Unfortunately, the policy solutions considered by the Fed and Congress — coaxing small businesses to hire and banks to lend — are secondary solutions that will not aid that primary problem. Additional stimulus would, but it seems out of the question given Congress’ allergy to deficit-spending.













7 Comments »
Comment posted July 13, 2010 @ 11:35 am
“They are concerned that Washington is not doing enough — not extending unemployment benefits, not pushing through big jobs programs, not committing to additional stimulus, not reassuring the markets.”
Nowhere in that report does it say that. That is the reporter’s opinion.
Washington believes the solution is to provide tax incentives to hire people and pressure banks to loan them money. But businesses don’t hire due to tax incentives or bank loans. They hire in response to an increase in sales.

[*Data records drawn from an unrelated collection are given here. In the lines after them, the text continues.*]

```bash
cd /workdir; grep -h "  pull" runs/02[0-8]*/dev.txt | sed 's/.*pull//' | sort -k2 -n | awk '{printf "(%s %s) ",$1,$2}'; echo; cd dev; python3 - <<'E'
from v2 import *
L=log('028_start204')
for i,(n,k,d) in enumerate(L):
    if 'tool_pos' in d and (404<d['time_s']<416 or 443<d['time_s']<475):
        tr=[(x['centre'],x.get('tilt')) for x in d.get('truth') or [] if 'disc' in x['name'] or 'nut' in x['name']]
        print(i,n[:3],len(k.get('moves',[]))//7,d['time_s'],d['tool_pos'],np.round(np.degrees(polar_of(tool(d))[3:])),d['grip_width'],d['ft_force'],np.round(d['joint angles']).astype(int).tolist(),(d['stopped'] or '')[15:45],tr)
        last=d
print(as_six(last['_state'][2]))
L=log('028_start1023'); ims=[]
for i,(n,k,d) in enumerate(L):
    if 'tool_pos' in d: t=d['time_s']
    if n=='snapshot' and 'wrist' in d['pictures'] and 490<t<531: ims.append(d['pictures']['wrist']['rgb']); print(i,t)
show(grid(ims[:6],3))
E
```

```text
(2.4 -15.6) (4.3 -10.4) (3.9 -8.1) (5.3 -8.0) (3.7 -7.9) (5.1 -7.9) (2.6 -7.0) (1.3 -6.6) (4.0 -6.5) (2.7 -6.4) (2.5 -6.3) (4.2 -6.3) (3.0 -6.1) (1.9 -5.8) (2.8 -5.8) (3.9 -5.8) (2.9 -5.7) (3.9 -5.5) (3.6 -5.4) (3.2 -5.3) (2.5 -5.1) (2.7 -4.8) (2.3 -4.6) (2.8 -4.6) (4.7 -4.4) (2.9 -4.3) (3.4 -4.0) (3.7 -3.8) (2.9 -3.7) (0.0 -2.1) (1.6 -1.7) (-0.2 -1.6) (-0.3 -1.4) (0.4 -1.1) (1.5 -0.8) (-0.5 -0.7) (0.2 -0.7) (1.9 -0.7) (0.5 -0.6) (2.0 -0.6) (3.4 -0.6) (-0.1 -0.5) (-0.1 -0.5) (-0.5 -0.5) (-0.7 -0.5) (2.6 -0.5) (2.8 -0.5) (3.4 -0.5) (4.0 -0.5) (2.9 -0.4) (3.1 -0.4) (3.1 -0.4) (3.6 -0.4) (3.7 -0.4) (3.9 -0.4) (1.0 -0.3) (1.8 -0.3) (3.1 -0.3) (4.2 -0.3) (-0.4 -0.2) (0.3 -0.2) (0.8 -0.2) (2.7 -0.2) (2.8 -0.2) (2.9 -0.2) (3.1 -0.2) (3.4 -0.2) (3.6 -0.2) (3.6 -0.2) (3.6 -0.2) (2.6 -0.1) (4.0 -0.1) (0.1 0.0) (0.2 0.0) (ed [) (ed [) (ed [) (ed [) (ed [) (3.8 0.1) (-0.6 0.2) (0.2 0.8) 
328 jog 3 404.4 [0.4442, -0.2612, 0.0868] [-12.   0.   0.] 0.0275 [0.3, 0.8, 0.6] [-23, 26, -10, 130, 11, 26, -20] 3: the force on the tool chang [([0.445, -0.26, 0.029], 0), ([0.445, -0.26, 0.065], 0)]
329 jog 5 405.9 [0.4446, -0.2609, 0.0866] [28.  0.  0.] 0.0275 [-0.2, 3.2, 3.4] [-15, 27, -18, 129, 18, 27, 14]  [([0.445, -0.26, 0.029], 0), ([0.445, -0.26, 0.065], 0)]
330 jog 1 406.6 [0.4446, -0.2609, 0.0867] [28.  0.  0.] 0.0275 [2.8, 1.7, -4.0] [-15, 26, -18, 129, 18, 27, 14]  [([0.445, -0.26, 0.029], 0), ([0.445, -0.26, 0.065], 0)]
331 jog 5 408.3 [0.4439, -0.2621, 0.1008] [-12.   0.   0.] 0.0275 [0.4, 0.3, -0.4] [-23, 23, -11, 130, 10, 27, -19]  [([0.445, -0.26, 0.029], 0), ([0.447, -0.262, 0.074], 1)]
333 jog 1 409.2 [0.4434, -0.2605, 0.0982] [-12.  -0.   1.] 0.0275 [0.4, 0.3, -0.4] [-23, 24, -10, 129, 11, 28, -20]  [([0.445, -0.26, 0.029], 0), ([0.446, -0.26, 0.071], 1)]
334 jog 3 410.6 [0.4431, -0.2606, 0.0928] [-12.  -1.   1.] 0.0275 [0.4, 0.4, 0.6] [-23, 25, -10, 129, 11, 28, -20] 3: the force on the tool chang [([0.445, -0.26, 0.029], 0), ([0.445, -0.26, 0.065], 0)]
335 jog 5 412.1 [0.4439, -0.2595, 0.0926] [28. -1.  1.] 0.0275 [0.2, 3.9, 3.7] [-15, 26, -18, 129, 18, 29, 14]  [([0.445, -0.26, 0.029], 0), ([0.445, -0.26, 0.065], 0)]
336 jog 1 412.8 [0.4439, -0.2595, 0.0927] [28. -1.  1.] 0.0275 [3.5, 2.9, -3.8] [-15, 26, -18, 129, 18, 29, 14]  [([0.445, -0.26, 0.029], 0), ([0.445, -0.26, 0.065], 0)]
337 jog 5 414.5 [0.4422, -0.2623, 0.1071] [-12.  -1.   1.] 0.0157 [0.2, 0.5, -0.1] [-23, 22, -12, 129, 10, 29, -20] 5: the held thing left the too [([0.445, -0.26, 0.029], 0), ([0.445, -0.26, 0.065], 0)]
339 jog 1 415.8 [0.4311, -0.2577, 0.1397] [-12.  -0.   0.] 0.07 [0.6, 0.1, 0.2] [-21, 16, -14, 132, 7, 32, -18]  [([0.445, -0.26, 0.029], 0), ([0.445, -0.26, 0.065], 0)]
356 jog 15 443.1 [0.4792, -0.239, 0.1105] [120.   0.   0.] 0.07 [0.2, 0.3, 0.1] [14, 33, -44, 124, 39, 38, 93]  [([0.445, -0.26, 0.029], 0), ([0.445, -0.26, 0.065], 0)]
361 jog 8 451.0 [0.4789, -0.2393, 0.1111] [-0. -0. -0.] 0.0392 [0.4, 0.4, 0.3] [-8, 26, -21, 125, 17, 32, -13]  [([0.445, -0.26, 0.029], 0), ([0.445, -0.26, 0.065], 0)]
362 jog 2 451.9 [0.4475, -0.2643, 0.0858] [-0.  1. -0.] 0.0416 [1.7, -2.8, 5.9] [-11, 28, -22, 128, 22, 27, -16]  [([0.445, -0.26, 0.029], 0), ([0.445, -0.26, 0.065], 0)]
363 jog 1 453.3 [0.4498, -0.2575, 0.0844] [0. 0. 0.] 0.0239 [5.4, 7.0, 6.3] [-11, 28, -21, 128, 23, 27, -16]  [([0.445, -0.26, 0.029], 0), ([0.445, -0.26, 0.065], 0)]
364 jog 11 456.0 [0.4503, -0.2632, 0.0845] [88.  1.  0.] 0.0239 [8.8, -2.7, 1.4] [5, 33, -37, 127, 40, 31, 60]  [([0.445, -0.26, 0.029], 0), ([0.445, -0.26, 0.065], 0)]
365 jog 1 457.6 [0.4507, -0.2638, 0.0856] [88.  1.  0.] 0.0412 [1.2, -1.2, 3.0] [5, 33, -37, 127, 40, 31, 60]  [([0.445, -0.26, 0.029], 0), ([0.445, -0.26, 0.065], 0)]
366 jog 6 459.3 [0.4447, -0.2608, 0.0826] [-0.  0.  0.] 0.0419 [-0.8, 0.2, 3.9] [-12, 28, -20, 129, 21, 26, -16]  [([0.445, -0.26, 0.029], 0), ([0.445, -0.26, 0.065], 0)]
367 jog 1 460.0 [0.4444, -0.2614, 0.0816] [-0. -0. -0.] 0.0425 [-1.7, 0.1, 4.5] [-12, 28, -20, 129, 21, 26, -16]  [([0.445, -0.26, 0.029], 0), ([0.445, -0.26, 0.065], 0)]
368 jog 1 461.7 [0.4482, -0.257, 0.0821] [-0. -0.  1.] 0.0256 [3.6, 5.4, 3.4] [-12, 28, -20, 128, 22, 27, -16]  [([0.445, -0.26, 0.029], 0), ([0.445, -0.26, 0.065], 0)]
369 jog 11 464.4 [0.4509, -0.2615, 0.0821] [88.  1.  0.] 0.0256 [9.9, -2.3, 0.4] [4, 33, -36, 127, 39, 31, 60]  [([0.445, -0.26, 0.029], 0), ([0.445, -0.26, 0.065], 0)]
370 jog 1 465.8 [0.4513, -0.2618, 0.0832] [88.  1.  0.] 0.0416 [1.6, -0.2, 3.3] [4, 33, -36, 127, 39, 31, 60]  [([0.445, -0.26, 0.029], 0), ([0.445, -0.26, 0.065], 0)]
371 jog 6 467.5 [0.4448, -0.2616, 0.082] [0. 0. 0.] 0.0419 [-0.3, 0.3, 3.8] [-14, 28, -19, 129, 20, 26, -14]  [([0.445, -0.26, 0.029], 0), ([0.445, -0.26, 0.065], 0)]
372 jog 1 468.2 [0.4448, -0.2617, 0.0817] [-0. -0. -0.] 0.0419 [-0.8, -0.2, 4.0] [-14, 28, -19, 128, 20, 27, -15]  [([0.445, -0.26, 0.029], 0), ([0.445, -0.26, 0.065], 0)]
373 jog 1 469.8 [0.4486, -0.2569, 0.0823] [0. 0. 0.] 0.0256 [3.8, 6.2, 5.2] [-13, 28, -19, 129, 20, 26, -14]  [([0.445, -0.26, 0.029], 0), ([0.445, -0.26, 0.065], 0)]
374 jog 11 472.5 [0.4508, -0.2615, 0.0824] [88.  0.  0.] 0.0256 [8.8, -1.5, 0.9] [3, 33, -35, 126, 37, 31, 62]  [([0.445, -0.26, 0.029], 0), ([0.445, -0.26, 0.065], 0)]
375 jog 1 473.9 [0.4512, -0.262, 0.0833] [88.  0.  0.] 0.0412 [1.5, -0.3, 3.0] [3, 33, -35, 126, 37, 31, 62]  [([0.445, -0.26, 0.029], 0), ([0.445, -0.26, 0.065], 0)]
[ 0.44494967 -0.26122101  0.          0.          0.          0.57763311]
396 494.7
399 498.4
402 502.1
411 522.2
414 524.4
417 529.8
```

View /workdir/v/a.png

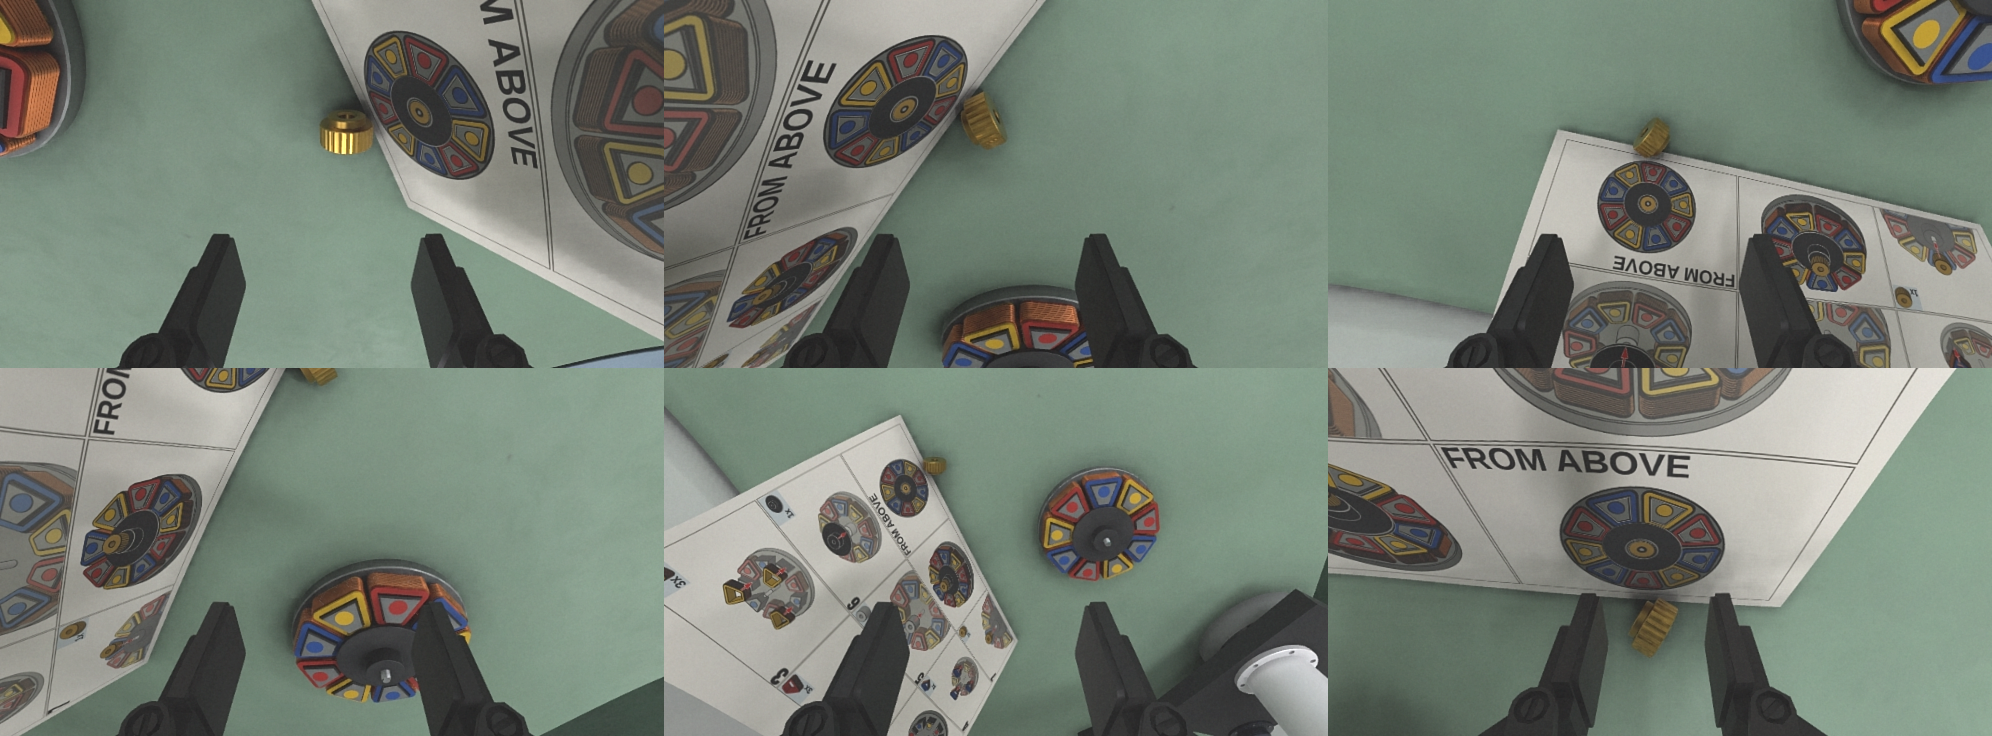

Businesses aren’t interested in expanding now. “Six percent characterized the current period as a good time to expand facilities” and “Overall, 90 percent of the owners reported all their credit needs met (or they did not want to borrow).”
Here’s the bottom line: “Owners do not trust the economic policies in place or proposed, and they are distressed by global and national developments that make the future more uncertain.”
Government cannot help businesses until we get people in government who understand business. Not one person in Obama’s white house has ever worked in the private sector.
Comment posted July 14, 2010 @ 10:25 am
>> Government cannot help businesses until we get people in government who understand business. Not one person in Obama’s white house has ever worked in the private sector.
What hysterical nonsense!
A quick check at http://www.whitehouse.gov/administration/staff reveals that many on the White House Staff have impressive backgrounds including stints in the private sector, for instance.
Need I mention the ongoing Republican obstructionism in lieu of actual dialogue with those across the aisle?
It always takes two to tango. Both Democrats and Republicans. Both government and business. Both producers and consumers.
Comment posted July 14, 2010 @ 3:34 pm
“Government cannot help businesses until we get people in government who understand business.”
What a dumb thing to say.
Because what conservatives mean by that worked out so wonderfully for the country under the last administration, as if all that money in tax cuts, de-regulation and unenforced regulations generated an economic boom.
Comment posted July 14, 2010 @ 4:21 pm
There’s also that troublesome government-industry revolving door, too; we all know too well how business tends to look out for itself rather than also doing what is right by everyone and the environment, too.
Comment posted July 14, 2010 @ 8:33 pm
Obviously, you people all work for the government. That’s the only thing that could possibly explain your total ignorance of the real world.
Comment posted July 14, 2010 @ 10:16 pm
Show us how many jobs were created at what price each under the bush tax cuts, genius.
Show us how you can honestly say “Not one person in Obama’s white house has ever worked in the private sector.”
Show us how ignorant we are.
Comment posted July 15, 2010 @ 8:59 am
“Show us how ignorant we are.”
I’ve done that countless times, but I get your point.
It’s not that Bush tax cuts can be tied to jobs created, although they probably can, it’s that raising taxes now, taking disposable income out of people’s hands, in the middle of a recession when the government is trying to encourage spending to help create jobs, is stupid and counterproductive.
Letting the Bush tax cuts expire will be the same as raising taxes, “genius.”